Колтунов засмеялся:
— Я вижу, Алексей Максимович насчет ереванского коньяка не ошибся. А насчет самородков — это спорно.
— Спорно, спорно, весьма спорно, — поддержал Васильев. — Бесспорно только то, что сейчас метро закроют.
— А я согласен, — сказал Саша. — Не знаю, может быть, это коньяк, но я согласен: запускайте!
— Нет, — резко сказал Ильин. — Нет, Саша, нет!
— А почему нет? Там дело, а у тебя речи. Я ими однажды уже насытился, на двадцать лет хватило! Но, как говорит Касьян Касьянович, «природа не терпит пустоты». Я правильно вас цитирую?
— И все равно — нет! Нет, Саша, — говорил Ильин. — Да ты этого и не сможешь. Для этого надо второй раз родиться!
— А почему бы и не родиться? — спросил Касьян Касьянович. — Не юрист, а инженер? Чем плохо для помощника? Важно, что высшее законченное! Еще какие крестины справим! Что на язык остер? Так это, Евгений Николаевич, по нынешним временам очень даже годится! Что улыбаться не умеет? Научим!
— Нет, — говорил Ильин. — Нет, нет, все равно нет!..
И когда гости ушли, он ходил и ходил по комнате и повторял: «Нет, нет, все равно нет!»
— Ты что-то поглупел, Женя, — сказала Иринка и ушла к себе.
Ильин открыл окно — зверски как было накурено. Ночь холодная, темная, дождь, под фонарем стоит Большой Игнат, и Касьян Касьянович развозит гостей. Это значит, что мушкетерам придется топать пешком — не слишком приятное дело по такой мокропогодице. «Что поделаешь, — скажет Портос-Колтунов, — сами ж мы и напросились». — «Ничего, ничего, — скажет Арамис-Слиозберг, — надо пройтись после рюмки». И только третий мушкетер ничего не скажет.
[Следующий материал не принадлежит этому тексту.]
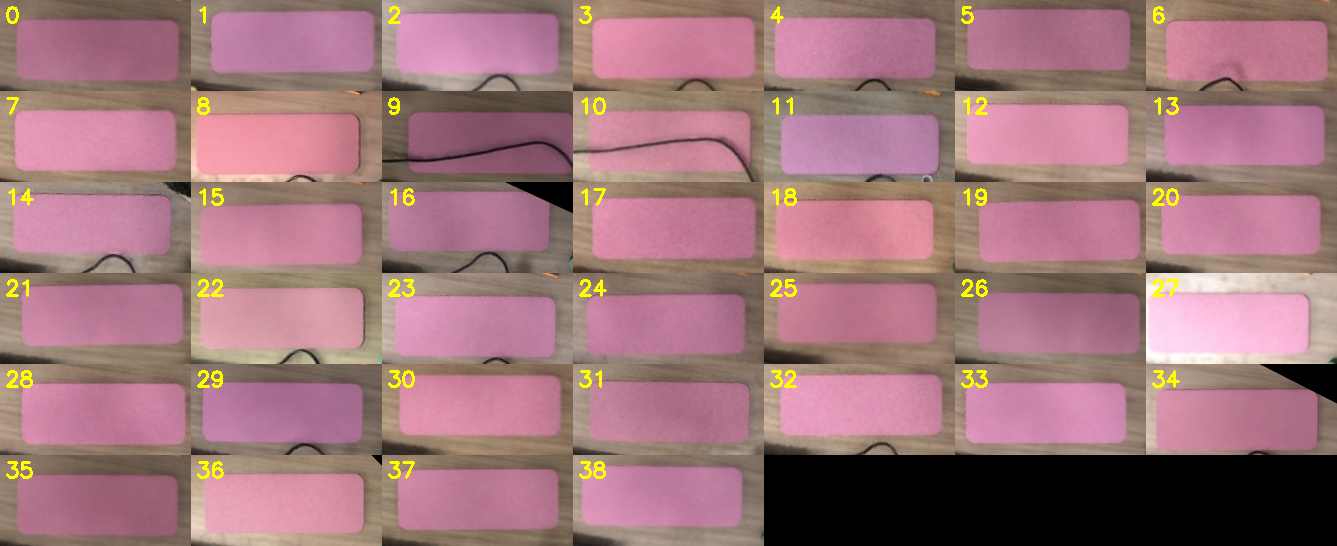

Он будет ежиться всю дорогу, вспоминая сегодняшние высокие глаголы: кто их знает, этих Касьяновичей и Васильевичей, со всеми их конторами и командами. Посмотрим еще, как пойдут дела со Сторицыным. Многие еще могут загреметь… «Но могут и не загреметь», — заметит другой мушкетер, и все трое согласятся на том, что неизвестно, какие козыри есть у умного Окуненкова и что в конечном счете скажет суд.
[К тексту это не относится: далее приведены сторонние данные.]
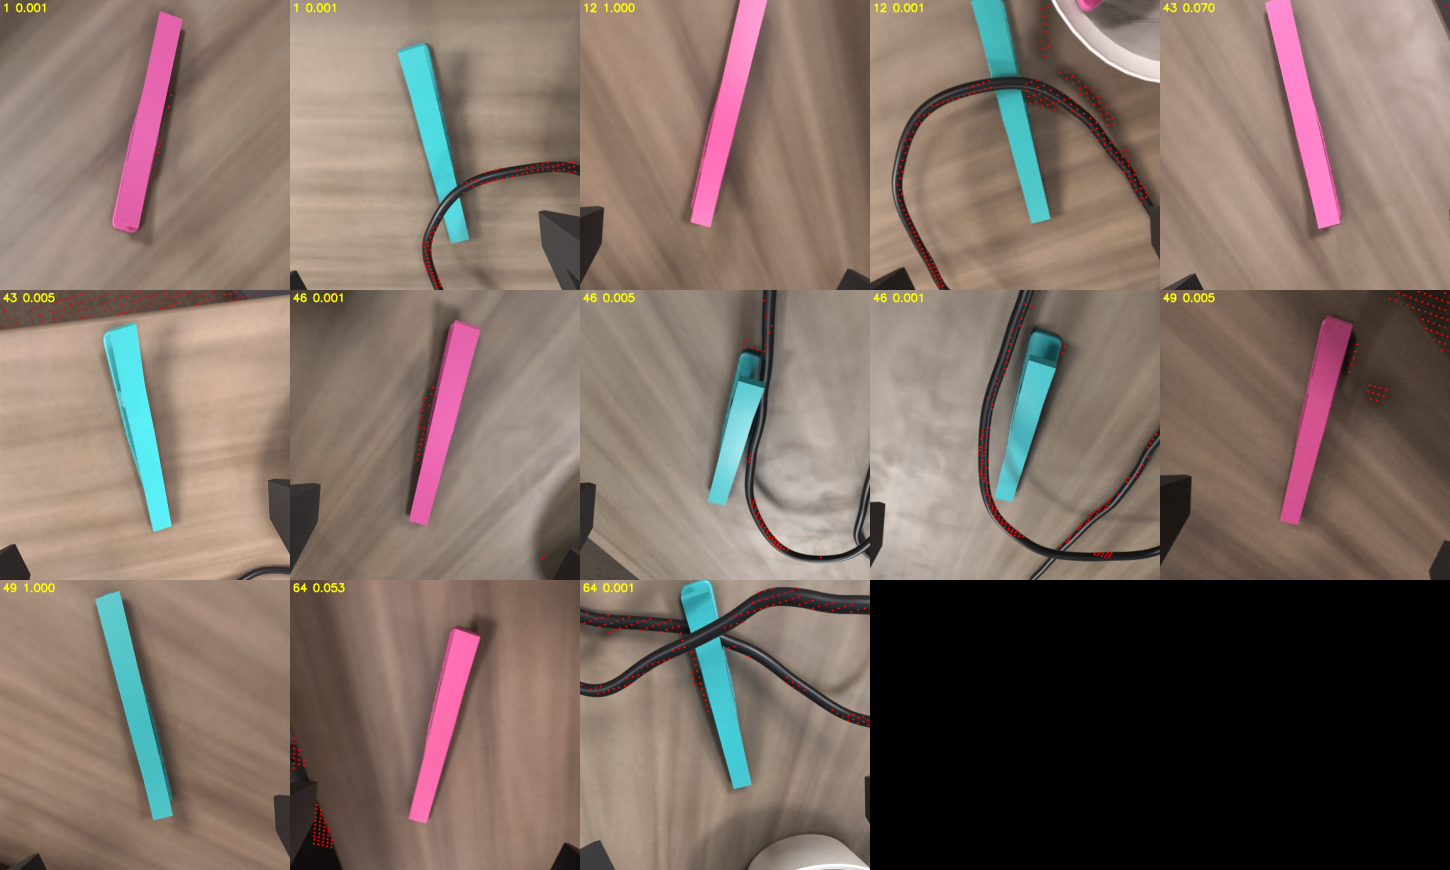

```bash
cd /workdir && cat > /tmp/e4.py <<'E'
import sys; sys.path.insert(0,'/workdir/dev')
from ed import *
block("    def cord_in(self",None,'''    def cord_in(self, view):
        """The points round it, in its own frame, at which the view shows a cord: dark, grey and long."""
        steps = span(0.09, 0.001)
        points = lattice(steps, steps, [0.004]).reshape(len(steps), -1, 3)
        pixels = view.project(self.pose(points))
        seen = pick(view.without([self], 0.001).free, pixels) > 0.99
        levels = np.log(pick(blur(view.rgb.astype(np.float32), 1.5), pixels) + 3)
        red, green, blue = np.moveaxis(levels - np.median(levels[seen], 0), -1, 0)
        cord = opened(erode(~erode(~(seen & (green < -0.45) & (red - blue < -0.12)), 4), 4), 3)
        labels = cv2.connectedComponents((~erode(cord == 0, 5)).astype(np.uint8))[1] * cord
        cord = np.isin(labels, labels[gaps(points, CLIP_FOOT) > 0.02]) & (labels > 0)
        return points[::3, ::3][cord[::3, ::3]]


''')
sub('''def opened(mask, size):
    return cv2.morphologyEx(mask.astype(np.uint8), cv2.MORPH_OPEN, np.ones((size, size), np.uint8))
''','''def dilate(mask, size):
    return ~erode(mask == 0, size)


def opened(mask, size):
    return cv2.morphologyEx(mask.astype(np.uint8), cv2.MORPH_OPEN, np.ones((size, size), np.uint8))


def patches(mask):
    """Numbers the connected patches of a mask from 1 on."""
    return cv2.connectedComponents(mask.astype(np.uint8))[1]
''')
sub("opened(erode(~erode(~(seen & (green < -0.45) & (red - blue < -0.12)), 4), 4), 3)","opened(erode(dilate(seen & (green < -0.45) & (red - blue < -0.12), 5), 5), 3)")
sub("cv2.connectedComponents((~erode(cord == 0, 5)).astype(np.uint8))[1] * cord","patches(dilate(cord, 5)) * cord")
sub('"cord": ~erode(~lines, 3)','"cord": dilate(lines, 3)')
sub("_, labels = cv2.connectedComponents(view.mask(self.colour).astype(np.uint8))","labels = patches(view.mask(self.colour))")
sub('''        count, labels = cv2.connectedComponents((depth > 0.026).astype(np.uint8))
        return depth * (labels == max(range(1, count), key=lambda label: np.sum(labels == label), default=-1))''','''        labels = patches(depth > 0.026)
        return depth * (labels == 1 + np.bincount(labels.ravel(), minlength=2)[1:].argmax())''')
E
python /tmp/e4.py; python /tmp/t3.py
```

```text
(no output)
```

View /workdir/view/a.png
Ильин еще долго сидел у себя в кабинете и думал. Думать было нелегко, и он вспомнил Штумова: закурите, если вам этого хочется, — открыл пачку, которую Иринка держала на всякий случай, закурил, но ничего не почувствовал, кроме горечи. Он тут же смял папиросу. Ну что ж, спать так спать. Но спать не хотелось. Огромный день еще держал его, и все казалось, что еще что-то должно случиться. Да нет, ничего уже не может случиться. Он дома, Иринка спит, спят дети, наверное все спят и в самолете, который летит сейчас в Среднюю Азию. Ильин так близко чувствовал его гудящее тело, как будто сам был пристегнут взлетными ремнями. В последний раз мелькнул силуэт СЭВ, самолет взял круто вверх, началось небо. Качались далекие планеты, на землю сыпались звезды — осенний звездопад был в разгаре, и казалось, что работает гигантская паровозная труба. А над всем этим стояли дикие терриконы Млечного Пути. Ильину хотелось, чтобы сама природа дала ему пример ясности и полезности бытия, а мир вставал перед ним в хаосе.
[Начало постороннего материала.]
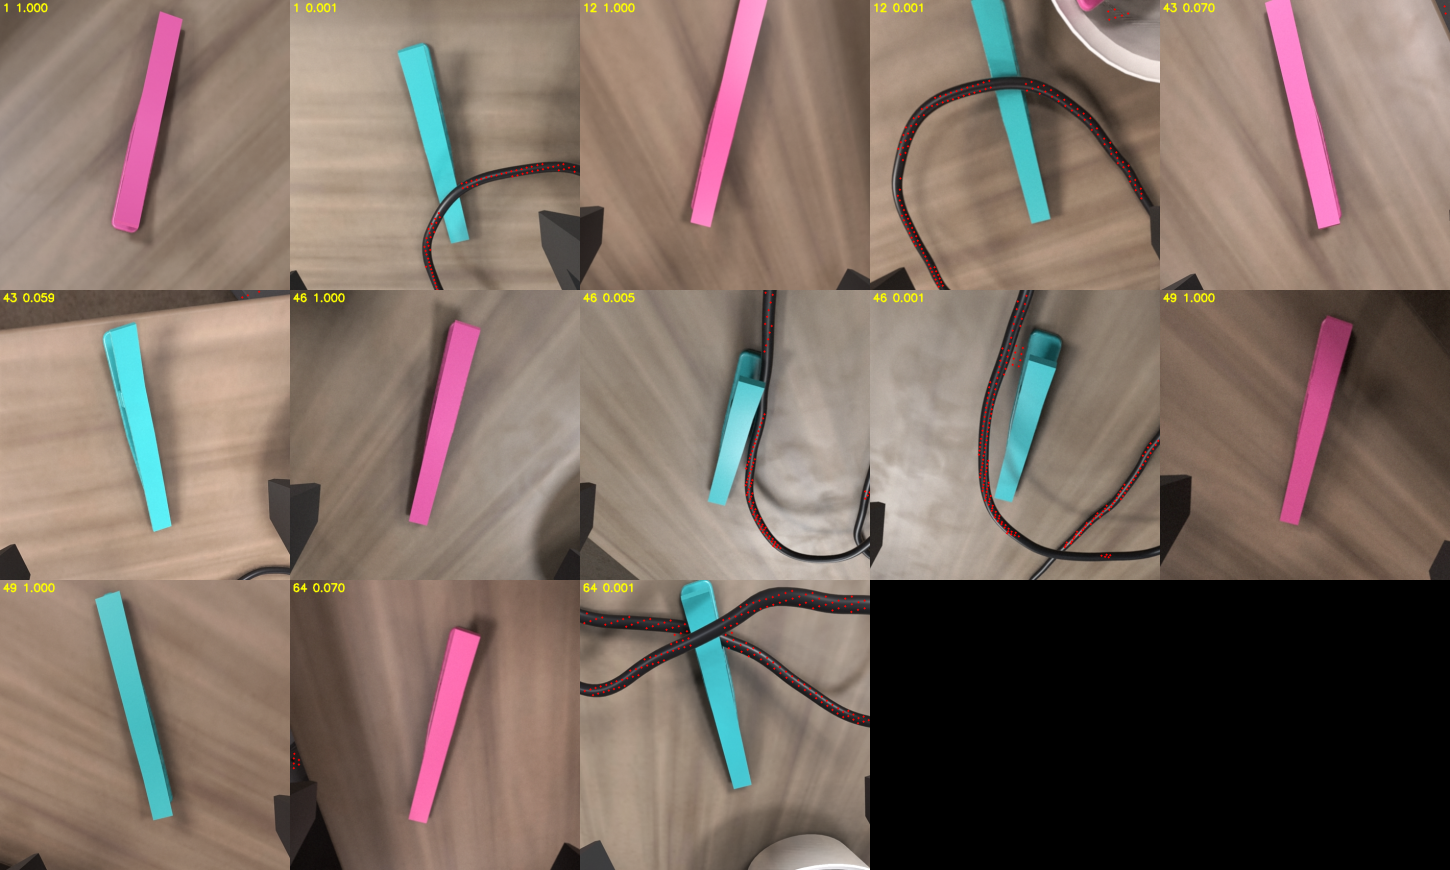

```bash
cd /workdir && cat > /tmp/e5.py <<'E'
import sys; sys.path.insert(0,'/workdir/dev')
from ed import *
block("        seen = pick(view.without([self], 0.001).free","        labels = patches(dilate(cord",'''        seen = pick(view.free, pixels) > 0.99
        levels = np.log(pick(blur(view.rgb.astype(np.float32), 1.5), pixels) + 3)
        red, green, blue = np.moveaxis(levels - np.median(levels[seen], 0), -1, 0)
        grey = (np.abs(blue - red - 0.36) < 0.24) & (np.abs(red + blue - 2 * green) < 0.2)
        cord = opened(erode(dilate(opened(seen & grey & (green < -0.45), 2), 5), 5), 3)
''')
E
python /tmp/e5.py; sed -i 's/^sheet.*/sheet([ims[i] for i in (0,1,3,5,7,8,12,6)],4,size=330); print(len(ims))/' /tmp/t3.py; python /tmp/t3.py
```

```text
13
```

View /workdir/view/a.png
А как все было ясно весной, как он ладил с этим небом, умело складывая звезды в знакомые многоугольники Лебедя, Ориона, Веги и Медведицы, и под аэрофлотовские леденцы уверенно чувствовал себя частицей этой хорошо проверенной и грамотно устроенной Вселенной. В конце концов, каждый человек по-своему видит мироздание. Один видит в нем сверкающую огнями комфортабельную гостиницу, другой — дом как дом, в котором надо работать и платить и за радости, и за горе.
Ильин встал, потушил свет, но только вышел из кабинета, как что-то родное и теплое ткнулось ему в плечо.
— Это ты, Андрей? — спросил он шепотом, боясь, что Иринка услышит, но Андрей не отвечал, и Ильин спросил: — Почему ты не спишь?
— Не спится, — сказал Андрей. — Давай сегодня не спать, давай до утра, хочешь?
— Но как же так, тебе завтра в школу, а мне на работу…
— Один только раз, давай, а?
— Ну что ж, давай, — сказал Ильин. Ему тоже не хотелось оставаться одному этой ночью.